I rail against the system that doesn’t value domestic labor, but I wonder sometimes – would I really want to live in a society that managed to fully professionalize what I do? I don’t mind losing money, although it is a struggle sometimes – but I don’t make money on my bio kids, so why would I expect to on other kids? Moreover, the fact that this one kind of work I do can’t be replaced – not by paid caregivers, not by robots, not by certified pros – because the reality is that no matter how awesomely trained and certified you are, the fundamental coin of family life is not money and it is not training – it is family-ness.
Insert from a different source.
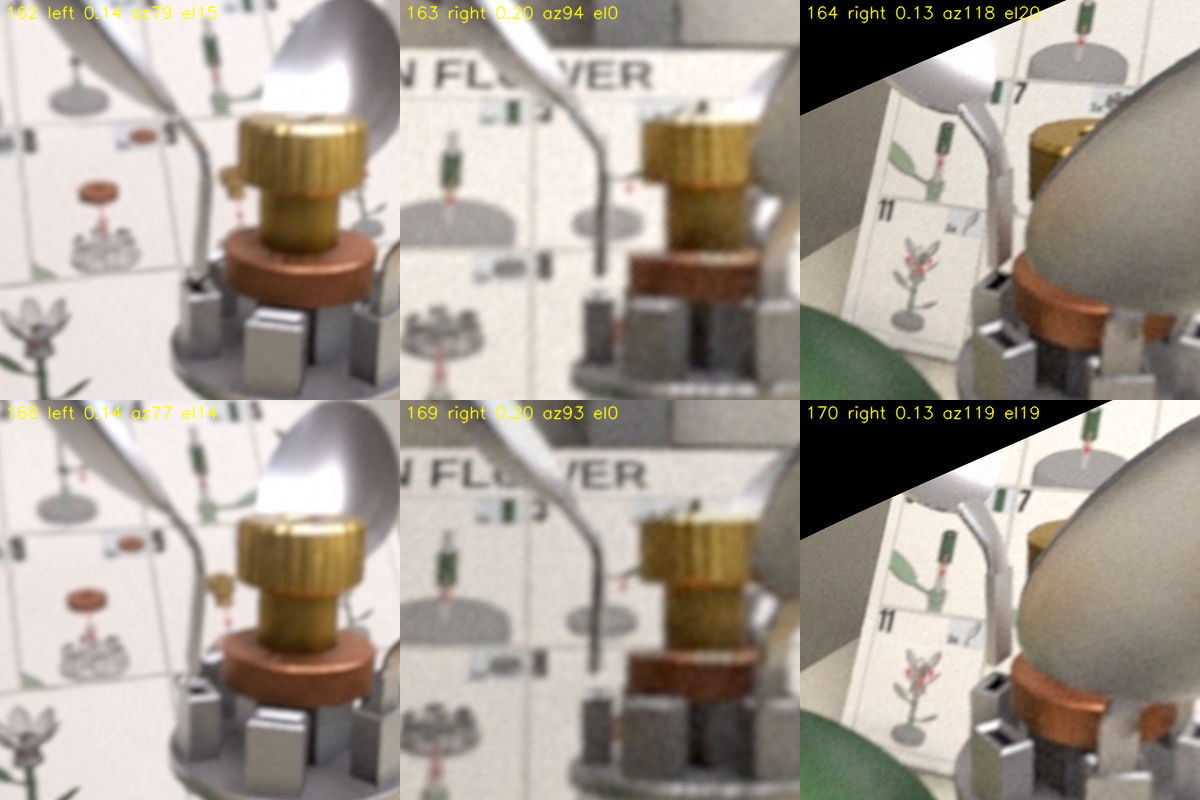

It is a thing you can’t buy or sell, coin or organize, collectivize or privatize – it is the reality of you are mine and I am yours and I’ll jump in front of a bus to protect you if I have to or more realistically, figure out a way to make the paycheck stretch a little further so that we can go do something fun on Thursday. It isn’t necessarily done best by the smartest guys in the room or the most savvy (although smart savvy people make awesome parents and foster parents too), but by the most ordinary people. And it cannot be replaced, unless you are willing tolerate unbearable harm to children.
As much as I would love to see foster parent reimbursements pegged to income (for the lowest income caregivers, often kinship providers who take in family members, the rate of reimbursements are not merely inconvenient, they are appalling), and for us to revisit the question of how domestic family labor is work, I do feel a certain fascination and satisfaction in occupying a space that can’t be bought and sold or made into a job, because it isn’t one. That doesn’t mean it isn’t hard, hard work, but the very inability of the state or ordinary people to really get what it is I am doing is not because anyone is ignorant, it is because we really are very uncomfortable with parenting-as-work – we’re uncomfortable with the idea that it has value to anyone outside of ourselves. Some of that discomfort is dismissive – the idea that either Ann Romney or a woman receiving welfare nursing their respective babies isn’t doing “real” work is destructive. The idea that I’m not a professional Mommy not because I don’t resemble one but because such a thing cannot exist, however, has its uses.
At the margins of the norm one can begin to find a way into the extant reality of a semi-private sphere in which domestic work simultaneously has value and cannot be taken out of the domestic sphere. Only here do you find this – and oddly, I find that hopeful. If we can acknowledge (and we are a long way from fully recognizing and acknowledging this) that some spaces are not well suited to industrialization, are the spheres of an economy that is greater than the formal one, than perhaps we can begin to locate other spaces, also not well suited to extenalization and privatization that we could colonize, hold and adopt as our own.